I can't speak much to the problems of Longisquama. To my knoweldge, there
hasn't been that much attention paid to it in recent years. I seem to
remember someone suggesting that the "hockey-sticks" were in a double row,
and were oriented laterally (outward) rather than upwards, forming a
potential gliding structure.
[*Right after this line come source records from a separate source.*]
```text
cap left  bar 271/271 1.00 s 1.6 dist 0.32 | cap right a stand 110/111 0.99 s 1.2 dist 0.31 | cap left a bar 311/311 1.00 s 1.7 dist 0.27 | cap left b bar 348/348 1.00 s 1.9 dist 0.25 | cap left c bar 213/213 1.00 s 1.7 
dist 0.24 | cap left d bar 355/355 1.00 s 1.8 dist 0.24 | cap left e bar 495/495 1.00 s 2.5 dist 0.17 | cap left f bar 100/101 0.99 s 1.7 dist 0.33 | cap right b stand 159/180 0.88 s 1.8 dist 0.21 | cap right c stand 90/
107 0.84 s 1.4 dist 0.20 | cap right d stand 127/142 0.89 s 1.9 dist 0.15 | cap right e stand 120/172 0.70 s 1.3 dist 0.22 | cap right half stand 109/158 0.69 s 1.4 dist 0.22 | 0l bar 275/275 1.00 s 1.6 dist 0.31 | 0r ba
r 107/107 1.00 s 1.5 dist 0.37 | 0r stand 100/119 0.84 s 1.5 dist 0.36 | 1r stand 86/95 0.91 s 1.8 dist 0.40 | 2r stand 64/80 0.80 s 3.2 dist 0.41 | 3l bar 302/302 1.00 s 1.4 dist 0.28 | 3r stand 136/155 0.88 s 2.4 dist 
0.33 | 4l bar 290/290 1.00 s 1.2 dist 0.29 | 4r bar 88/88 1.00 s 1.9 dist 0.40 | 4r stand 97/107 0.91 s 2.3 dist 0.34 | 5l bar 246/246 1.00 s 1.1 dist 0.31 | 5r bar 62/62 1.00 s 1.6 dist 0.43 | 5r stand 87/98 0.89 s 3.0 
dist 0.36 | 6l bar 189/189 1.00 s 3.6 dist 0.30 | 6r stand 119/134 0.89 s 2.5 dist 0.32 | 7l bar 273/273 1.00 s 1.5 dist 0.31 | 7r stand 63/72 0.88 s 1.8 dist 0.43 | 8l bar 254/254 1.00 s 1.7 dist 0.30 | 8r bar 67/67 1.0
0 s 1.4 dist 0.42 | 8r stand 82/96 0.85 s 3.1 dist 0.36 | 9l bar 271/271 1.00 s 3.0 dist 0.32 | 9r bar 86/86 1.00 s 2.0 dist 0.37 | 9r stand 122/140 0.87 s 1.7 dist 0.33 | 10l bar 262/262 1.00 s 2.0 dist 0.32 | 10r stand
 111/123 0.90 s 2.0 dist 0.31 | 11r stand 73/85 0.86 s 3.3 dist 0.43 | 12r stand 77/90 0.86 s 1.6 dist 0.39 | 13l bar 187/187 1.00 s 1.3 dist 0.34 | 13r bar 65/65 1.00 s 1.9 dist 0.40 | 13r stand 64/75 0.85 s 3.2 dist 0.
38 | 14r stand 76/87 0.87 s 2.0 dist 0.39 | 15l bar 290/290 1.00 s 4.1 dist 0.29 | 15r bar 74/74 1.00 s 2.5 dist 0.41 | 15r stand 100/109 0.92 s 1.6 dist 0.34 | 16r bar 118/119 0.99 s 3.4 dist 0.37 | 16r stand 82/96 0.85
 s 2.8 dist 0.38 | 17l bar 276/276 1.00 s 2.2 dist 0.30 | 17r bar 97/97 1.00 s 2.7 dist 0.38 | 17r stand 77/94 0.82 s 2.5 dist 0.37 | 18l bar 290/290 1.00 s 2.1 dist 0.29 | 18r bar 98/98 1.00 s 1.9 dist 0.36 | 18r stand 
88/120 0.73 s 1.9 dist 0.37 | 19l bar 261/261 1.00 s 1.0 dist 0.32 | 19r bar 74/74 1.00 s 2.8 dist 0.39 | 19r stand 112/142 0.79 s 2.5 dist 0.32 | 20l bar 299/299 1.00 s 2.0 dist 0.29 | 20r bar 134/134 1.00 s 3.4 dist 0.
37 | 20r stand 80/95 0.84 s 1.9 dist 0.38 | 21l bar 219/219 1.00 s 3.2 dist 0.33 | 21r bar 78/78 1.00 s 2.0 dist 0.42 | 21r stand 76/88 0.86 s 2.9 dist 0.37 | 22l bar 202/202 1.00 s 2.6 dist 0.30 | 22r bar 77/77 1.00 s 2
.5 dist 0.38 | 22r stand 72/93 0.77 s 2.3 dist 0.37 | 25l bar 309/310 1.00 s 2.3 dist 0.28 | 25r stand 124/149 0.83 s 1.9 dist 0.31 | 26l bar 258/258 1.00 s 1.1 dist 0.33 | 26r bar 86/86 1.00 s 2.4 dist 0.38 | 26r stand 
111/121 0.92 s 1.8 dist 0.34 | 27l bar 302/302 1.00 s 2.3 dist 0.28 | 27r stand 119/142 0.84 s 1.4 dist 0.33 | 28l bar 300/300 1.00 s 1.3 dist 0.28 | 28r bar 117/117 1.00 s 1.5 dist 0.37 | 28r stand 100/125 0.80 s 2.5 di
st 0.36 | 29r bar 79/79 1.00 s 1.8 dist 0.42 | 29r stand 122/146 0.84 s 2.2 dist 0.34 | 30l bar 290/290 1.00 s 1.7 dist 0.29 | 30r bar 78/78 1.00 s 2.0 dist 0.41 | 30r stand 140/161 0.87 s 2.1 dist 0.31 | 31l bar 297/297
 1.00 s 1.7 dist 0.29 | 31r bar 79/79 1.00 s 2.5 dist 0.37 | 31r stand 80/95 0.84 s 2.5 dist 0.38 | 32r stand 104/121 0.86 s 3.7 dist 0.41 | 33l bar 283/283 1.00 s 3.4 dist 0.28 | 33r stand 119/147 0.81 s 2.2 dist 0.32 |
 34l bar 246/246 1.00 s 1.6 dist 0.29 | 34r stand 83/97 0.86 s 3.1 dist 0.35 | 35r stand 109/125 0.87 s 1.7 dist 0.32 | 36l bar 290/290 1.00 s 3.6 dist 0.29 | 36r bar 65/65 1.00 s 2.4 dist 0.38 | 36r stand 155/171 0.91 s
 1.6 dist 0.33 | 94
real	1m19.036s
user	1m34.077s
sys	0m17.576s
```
As to it being ornithodiran, or archosaurian,
I don't know. Maybe someone on the net has seen the specimen, and could
comment on them?
>Also - is there a significant difference between the feathers on
>Archaeopteryx and those on birds today?
In the basic structure, Archaeopteryx feathers are as advanced as those of
modern birds, with several orders of structure superimposed on each other.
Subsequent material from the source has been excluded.